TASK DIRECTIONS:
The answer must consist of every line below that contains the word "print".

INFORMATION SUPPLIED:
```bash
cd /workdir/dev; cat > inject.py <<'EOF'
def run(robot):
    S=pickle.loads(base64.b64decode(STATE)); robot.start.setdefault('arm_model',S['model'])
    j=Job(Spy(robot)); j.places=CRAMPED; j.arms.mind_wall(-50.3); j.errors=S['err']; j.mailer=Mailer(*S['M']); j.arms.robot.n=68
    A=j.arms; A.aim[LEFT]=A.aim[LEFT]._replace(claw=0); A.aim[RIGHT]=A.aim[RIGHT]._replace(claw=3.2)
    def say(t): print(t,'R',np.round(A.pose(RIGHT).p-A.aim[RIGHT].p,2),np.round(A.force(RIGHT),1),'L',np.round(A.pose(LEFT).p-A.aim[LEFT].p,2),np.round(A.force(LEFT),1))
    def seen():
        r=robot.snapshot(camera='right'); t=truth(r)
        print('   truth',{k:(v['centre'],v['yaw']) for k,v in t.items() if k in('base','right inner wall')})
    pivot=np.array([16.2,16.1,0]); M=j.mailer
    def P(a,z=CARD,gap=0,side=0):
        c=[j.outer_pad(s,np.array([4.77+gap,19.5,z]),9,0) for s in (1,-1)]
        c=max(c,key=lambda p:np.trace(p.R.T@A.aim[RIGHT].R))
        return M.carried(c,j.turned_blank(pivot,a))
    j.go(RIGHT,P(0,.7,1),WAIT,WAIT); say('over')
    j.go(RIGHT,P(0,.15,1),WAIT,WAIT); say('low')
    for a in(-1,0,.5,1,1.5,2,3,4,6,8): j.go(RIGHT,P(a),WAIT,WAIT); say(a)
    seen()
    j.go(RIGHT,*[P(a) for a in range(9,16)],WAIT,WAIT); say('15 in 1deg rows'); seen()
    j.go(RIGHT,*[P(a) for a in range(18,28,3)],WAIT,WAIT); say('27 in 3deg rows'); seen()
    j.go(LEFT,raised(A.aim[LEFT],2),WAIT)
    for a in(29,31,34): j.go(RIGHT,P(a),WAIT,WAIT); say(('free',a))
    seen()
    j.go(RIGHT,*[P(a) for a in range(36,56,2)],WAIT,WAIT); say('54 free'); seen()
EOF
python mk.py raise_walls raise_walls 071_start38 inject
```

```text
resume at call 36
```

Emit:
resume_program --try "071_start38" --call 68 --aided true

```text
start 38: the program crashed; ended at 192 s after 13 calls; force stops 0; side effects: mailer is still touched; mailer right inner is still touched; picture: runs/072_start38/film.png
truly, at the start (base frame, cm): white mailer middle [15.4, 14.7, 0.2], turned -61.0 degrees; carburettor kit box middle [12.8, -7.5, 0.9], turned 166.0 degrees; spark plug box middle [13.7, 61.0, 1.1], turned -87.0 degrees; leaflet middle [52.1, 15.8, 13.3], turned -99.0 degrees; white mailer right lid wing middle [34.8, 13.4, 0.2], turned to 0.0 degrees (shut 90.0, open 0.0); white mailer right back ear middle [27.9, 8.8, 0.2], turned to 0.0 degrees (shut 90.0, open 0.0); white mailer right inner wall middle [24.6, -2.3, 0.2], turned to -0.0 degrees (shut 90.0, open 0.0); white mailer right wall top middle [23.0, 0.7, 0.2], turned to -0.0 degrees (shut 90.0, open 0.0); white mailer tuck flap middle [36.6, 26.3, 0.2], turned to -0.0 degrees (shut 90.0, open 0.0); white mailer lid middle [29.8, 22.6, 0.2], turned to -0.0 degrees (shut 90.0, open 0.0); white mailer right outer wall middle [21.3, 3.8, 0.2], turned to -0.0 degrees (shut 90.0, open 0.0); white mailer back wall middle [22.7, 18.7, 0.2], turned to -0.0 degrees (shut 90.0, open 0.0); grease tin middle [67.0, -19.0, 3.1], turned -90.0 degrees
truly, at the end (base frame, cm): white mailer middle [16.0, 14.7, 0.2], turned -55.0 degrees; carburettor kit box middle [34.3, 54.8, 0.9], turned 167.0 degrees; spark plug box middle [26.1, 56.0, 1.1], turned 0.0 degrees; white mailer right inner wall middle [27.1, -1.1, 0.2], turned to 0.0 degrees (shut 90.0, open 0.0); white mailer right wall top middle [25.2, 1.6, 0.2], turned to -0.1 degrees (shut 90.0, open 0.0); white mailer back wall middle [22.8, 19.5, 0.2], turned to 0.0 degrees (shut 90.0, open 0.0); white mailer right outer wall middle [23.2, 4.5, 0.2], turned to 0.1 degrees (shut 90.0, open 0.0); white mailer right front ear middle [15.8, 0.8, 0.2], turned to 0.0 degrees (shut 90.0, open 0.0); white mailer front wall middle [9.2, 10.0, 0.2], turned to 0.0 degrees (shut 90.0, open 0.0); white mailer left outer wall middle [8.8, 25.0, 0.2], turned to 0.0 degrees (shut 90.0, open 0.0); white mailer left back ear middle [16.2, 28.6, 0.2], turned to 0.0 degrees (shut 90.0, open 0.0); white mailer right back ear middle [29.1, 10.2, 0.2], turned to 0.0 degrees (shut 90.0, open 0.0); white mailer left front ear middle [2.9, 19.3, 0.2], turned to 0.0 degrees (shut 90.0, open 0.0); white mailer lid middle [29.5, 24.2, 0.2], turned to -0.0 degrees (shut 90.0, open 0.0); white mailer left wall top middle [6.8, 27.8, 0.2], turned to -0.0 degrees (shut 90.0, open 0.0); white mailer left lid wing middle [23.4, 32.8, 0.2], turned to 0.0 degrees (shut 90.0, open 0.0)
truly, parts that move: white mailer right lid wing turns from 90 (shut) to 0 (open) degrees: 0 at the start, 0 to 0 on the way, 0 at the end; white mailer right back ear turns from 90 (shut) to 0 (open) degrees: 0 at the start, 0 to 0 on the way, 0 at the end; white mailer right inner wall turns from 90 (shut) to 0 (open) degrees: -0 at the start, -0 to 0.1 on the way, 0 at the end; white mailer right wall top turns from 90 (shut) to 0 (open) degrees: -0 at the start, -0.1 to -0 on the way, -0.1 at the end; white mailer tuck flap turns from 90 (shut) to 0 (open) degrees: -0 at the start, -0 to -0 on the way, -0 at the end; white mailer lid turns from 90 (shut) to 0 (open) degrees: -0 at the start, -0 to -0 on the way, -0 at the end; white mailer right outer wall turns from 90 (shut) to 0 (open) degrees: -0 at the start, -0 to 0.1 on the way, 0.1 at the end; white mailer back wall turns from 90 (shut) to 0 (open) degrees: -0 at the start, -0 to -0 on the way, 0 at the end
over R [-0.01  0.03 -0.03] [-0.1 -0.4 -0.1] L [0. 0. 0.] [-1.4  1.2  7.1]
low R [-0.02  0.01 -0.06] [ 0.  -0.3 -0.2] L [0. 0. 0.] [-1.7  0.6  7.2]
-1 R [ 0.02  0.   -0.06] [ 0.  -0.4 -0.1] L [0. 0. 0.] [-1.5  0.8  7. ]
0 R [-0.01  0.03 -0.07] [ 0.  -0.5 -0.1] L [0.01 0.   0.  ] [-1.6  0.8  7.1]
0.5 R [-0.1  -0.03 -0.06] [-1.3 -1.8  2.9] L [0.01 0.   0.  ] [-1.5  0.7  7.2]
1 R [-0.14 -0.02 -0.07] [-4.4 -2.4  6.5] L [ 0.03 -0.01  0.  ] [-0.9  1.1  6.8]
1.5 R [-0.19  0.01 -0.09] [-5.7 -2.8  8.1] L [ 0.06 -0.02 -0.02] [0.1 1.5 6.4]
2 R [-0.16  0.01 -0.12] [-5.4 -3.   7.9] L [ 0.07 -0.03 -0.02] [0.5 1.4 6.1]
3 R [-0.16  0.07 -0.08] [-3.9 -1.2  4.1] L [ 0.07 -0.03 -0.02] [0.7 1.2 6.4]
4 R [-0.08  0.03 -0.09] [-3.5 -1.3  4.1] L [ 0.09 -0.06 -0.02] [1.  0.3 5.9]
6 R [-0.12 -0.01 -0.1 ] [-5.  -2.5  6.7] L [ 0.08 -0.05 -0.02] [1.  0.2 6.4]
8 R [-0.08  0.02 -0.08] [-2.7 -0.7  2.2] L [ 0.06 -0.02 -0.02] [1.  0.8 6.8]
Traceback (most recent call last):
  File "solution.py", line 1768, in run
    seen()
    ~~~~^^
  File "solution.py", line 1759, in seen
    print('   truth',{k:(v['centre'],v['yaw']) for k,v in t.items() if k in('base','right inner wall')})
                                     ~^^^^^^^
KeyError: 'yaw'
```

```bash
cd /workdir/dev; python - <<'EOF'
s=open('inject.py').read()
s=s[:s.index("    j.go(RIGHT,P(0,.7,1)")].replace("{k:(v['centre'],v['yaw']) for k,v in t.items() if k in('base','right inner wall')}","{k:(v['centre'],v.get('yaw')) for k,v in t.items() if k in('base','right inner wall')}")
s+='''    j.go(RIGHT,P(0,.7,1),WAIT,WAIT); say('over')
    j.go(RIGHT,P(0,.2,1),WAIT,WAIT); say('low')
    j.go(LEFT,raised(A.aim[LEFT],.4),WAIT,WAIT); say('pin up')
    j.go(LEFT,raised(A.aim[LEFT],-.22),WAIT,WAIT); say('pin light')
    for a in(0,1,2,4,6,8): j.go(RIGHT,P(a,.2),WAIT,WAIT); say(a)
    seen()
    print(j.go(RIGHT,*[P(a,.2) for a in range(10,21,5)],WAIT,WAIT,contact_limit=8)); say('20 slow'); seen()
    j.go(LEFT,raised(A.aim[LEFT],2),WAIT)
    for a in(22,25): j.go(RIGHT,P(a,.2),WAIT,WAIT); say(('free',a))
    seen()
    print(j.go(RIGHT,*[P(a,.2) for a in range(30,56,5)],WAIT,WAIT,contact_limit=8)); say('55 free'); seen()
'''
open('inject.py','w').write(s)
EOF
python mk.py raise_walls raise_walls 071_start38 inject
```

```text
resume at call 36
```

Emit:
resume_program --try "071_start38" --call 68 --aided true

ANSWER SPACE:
    def say(t): print(t,'R',np.round(A.pose(RIGHT).p-A.aim[RIGHT].p,2),np.round(A.force(RIGHT),1),'L',np.round(A.pose(LEFT).p-A.aim[LEFT].p,2),np.round(A.force(LEFT),1))
        print('   truth',{k:(v['centre'],v['yaw']) for k,v in t.items() if k in('base','right inner wall')})
    print('   truth',{k:(v['centre'],v['yaw']) for k,v in t.items() if k in('base','right inner wall')})
    print(j.go(RIGHT,*[P(a,.2) for a in range(10,21,5)],WAIT,WAIT,contact_limit=8)); say('20 slow'); seen()
    print(j.go(RIGHT,*[P(a,.2) for a in range(30,56,5)],WAIT,WAIT,contact_limit=8)); say('55 free'); seen()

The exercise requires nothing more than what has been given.